Sunday, February 10, 2013

Winter Wonderland Gingerbread House

With all the snow from Nemo, I thought it might be a good time to post the snowy gingerbread bread house my mother and I made over the holidays.

For the first time, we made the gingerbread house from scratch and cut out the pieces! And of coruse, if I'm going to go through the trouble of making the gingerbread and cutting the pieces, it's going to be more than just a little square house. Below is a front view of our Victorian-style gingerbread cottage.  


We used Sweetopia's simple, delicious, and sturdy gingerbread recipe and scaled up this amazing pattern by 100%






Here's a closeup of the front. The Roof is made of those delicious Pirouette Chocolate cookies (so hard to keep from eating them!) And the door is marshmallow. The mailbox is a white chocolate coated wafer cookie on a green candy stick and the little gold balls are edible sugar dragees.


And here's the back view. Little baby peanut butter cups as decoration along the roof, a marshmallow chimny, and green m&m's (the mint flavor) along the back. Plus dragees for a little more sparkle  


Ice cream cone trees (take a pointy cone, turn it over, and pipe green textured frosting on) and a pond in the back. We found these cute gummy candies as decoration and used Amy's graham cracker bunnies to give the scene some life.  Can you find the set of bunnies who are well, particularly loving?
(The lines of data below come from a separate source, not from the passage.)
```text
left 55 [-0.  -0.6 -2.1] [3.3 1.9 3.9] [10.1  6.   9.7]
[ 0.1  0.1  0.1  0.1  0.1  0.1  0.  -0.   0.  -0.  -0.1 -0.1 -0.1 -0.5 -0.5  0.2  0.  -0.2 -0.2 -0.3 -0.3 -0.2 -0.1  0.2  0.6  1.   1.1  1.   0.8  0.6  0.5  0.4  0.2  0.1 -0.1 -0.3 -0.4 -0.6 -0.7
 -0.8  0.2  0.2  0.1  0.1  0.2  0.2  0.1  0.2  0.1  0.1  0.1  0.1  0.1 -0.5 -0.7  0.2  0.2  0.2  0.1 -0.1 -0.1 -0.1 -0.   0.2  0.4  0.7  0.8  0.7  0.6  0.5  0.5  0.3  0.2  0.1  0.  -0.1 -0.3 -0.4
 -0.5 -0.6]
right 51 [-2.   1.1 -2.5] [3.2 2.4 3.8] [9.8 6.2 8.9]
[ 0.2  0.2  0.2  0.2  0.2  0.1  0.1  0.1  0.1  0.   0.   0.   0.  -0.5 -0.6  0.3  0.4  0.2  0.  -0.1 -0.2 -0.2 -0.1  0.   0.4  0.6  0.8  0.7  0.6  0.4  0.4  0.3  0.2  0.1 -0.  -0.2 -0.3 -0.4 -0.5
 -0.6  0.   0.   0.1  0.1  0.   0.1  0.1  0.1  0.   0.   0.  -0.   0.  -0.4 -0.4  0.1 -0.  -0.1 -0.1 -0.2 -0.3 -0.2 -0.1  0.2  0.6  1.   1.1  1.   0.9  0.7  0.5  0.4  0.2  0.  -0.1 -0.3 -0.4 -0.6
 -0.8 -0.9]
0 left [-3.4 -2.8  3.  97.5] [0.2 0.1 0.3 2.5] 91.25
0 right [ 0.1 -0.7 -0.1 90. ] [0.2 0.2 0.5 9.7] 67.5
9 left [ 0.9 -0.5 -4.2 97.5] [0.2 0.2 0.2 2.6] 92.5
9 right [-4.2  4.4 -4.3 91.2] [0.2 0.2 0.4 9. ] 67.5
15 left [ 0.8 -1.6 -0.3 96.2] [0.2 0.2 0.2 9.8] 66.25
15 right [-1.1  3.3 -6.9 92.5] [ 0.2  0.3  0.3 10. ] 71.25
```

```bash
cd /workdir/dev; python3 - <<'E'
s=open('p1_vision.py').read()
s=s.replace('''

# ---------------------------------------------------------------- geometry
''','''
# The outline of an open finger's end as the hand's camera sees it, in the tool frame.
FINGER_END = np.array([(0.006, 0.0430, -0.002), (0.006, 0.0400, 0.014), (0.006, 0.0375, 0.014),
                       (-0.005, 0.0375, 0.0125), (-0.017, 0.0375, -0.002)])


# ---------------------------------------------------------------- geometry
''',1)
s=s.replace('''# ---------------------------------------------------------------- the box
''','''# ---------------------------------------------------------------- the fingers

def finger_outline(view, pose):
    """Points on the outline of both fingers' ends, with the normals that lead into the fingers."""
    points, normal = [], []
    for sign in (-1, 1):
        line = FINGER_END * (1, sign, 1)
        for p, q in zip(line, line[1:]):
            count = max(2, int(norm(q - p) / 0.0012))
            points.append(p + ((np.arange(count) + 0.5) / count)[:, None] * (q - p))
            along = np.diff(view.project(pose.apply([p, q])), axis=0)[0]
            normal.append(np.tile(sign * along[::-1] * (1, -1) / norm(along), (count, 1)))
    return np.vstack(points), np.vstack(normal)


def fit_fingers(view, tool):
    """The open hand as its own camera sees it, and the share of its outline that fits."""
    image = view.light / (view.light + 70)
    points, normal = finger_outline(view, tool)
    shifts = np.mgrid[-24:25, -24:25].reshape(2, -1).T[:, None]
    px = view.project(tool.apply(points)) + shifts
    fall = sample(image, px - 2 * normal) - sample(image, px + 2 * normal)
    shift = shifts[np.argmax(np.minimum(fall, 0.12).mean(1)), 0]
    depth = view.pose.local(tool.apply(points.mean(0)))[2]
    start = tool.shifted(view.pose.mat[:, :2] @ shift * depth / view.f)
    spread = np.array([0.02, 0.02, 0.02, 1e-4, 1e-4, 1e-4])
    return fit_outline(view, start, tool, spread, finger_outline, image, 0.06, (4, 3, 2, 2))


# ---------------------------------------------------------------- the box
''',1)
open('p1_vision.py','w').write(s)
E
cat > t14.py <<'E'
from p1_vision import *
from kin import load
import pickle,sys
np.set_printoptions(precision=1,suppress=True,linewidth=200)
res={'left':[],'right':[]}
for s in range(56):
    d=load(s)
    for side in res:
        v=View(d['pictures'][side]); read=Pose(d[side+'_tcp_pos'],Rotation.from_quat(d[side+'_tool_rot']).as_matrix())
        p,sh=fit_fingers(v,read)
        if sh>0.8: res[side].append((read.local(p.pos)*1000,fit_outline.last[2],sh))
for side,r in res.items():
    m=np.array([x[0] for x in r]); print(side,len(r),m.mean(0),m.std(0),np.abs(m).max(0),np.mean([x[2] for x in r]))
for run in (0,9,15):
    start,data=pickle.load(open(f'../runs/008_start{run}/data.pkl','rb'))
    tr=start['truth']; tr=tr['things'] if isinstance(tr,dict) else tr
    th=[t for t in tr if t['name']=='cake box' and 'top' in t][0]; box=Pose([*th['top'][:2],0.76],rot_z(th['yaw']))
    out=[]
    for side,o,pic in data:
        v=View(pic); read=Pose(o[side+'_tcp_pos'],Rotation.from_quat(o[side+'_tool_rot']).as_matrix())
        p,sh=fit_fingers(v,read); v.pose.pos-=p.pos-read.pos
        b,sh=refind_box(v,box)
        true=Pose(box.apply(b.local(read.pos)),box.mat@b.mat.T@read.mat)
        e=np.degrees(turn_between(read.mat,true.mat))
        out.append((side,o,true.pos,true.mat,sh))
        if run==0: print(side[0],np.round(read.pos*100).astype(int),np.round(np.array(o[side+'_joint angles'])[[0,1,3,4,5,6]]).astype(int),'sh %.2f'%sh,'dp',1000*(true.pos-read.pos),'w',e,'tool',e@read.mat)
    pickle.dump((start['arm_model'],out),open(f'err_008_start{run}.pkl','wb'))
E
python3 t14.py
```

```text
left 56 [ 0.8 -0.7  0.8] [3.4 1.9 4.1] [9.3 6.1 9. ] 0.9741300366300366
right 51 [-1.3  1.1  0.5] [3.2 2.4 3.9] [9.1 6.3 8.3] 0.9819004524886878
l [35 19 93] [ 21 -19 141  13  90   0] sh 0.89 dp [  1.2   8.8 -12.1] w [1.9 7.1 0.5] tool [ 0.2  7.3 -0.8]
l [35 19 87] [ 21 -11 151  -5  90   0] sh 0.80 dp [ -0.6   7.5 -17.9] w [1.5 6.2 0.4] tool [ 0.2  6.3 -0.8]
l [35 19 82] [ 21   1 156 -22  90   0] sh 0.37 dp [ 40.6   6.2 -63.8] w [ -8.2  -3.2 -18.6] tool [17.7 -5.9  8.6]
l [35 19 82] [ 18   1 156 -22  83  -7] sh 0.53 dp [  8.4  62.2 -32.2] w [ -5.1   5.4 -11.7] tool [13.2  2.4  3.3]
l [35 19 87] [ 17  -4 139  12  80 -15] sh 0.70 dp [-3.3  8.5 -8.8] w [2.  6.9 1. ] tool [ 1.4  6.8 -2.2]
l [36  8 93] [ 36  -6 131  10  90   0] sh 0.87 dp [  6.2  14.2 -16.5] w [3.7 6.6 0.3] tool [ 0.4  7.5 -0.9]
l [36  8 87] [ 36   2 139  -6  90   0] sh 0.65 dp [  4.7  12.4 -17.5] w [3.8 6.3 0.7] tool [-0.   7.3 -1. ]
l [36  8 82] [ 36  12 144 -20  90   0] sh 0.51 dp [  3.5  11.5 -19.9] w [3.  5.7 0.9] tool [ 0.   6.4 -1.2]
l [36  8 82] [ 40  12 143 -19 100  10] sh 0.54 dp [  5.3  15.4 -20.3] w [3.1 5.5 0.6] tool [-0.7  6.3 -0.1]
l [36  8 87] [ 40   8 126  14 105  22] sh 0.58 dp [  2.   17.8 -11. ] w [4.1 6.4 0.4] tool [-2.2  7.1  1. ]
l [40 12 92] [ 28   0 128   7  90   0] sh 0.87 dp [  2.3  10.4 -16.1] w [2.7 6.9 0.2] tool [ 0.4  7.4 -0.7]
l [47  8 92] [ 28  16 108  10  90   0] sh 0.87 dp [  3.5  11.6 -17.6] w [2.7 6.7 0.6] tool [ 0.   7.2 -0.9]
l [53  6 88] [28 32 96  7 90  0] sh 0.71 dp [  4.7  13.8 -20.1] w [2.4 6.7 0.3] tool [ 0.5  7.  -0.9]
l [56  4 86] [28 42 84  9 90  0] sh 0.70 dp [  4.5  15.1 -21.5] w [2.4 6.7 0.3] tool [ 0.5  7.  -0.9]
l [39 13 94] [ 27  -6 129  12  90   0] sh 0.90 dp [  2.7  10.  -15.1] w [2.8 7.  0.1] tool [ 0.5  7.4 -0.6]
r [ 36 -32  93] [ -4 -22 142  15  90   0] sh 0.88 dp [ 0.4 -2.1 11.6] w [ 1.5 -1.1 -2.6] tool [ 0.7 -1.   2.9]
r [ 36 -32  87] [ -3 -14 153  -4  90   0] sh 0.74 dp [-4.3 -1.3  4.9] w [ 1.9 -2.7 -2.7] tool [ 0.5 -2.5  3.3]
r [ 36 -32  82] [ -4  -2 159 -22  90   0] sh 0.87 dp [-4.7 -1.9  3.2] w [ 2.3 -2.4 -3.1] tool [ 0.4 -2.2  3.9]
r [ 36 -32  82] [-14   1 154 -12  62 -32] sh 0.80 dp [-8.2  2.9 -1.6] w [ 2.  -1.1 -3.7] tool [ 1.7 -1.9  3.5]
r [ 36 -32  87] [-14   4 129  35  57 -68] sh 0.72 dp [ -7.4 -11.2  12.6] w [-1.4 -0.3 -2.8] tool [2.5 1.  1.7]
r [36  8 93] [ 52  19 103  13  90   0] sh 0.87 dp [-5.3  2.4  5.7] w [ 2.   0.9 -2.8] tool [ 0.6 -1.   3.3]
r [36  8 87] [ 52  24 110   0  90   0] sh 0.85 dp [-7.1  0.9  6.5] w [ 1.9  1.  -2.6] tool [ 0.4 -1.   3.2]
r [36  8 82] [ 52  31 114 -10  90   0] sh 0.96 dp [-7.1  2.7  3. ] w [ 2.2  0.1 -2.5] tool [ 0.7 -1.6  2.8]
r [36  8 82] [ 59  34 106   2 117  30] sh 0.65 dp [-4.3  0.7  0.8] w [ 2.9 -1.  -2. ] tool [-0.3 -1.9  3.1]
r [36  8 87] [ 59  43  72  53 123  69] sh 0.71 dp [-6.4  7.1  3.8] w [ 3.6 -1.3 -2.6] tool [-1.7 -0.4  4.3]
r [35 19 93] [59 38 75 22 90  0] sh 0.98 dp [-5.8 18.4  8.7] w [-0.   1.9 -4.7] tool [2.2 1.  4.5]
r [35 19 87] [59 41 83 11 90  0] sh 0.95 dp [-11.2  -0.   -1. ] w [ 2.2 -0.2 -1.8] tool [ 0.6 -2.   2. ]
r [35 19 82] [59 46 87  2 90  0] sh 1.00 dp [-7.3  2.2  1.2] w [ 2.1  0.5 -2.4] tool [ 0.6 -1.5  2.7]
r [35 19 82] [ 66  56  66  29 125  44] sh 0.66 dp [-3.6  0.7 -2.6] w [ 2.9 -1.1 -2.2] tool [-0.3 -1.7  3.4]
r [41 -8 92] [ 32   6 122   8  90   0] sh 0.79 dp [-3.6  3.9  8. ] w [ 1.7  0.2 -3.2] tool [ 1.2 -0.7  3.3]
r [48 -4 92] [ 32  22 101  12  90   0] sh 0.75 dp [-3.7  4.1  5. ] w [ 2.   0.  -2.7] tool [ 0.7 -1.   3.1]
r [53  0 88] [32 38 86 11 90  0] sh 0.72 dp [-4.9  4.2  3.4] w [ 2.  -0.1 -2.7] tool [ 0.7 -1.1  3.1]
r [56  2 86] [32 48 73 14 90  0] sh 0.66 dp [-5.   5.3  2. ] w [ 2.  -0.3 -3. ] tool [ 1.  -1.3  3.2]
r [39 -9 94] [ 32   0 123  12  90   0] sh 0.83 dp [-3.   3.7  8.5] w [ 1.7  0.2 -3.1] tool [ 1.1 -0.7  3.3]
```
The pond is jolly rancher - we crushed them up, put them in a pile/circle on tinfoil, and watched the like a hawk as they were melting in the oven. Once they cooled, it was just a matter of peeling off the pond and plopping it into the board.


The ice-skating marks were made by running a wet paintbrush over the pond after it had been (accidentally over-dusted) in powdered sugar.


No winter gingerbread scene would be complete without a snowman. See the little pretzel fence in the back ground? That fence kept falling over, but we finally got it to almost stay up...


Jelly beans along the side.  We bought the candy a few days after Christmas when it was all on sale!


And the whole back view. The snow on top is powdered sugar and, on top of the roof, roral icing smeared on thick.


The front bay is lined with Mike & Ike's as well as green chewy disks. Not sure what brand they were, but they were definitely delicious. The walkway is made of mini peanut butter cups and cut-up cinnamon and chocolate marshmallows. I didn't even know they made marshmallows in those flavors and sold them at the supermarket; must have been a seasonal thing.






The windows, by the way, were made using that same crushed jolly ranchers method. I cut the holes for the windows before baking and cleaned them up more right after the gingerbread came out of the oven. Once the giant cookies has cooled, I sprinkles the jolly rancher pieces in the holes and popped them back in the over for a bit until they had melted. It's hard to see because there's no light in the house,but the effect was really cool and looked like beautiful stained glass. 

 
And the front view once more.  With every year comes a new gingerbread house. I'd better start thinking about how to top this one!

2 comments:

  1. Love it! Every little detail is so cute! I like the Pirouettes, they really look like shingles.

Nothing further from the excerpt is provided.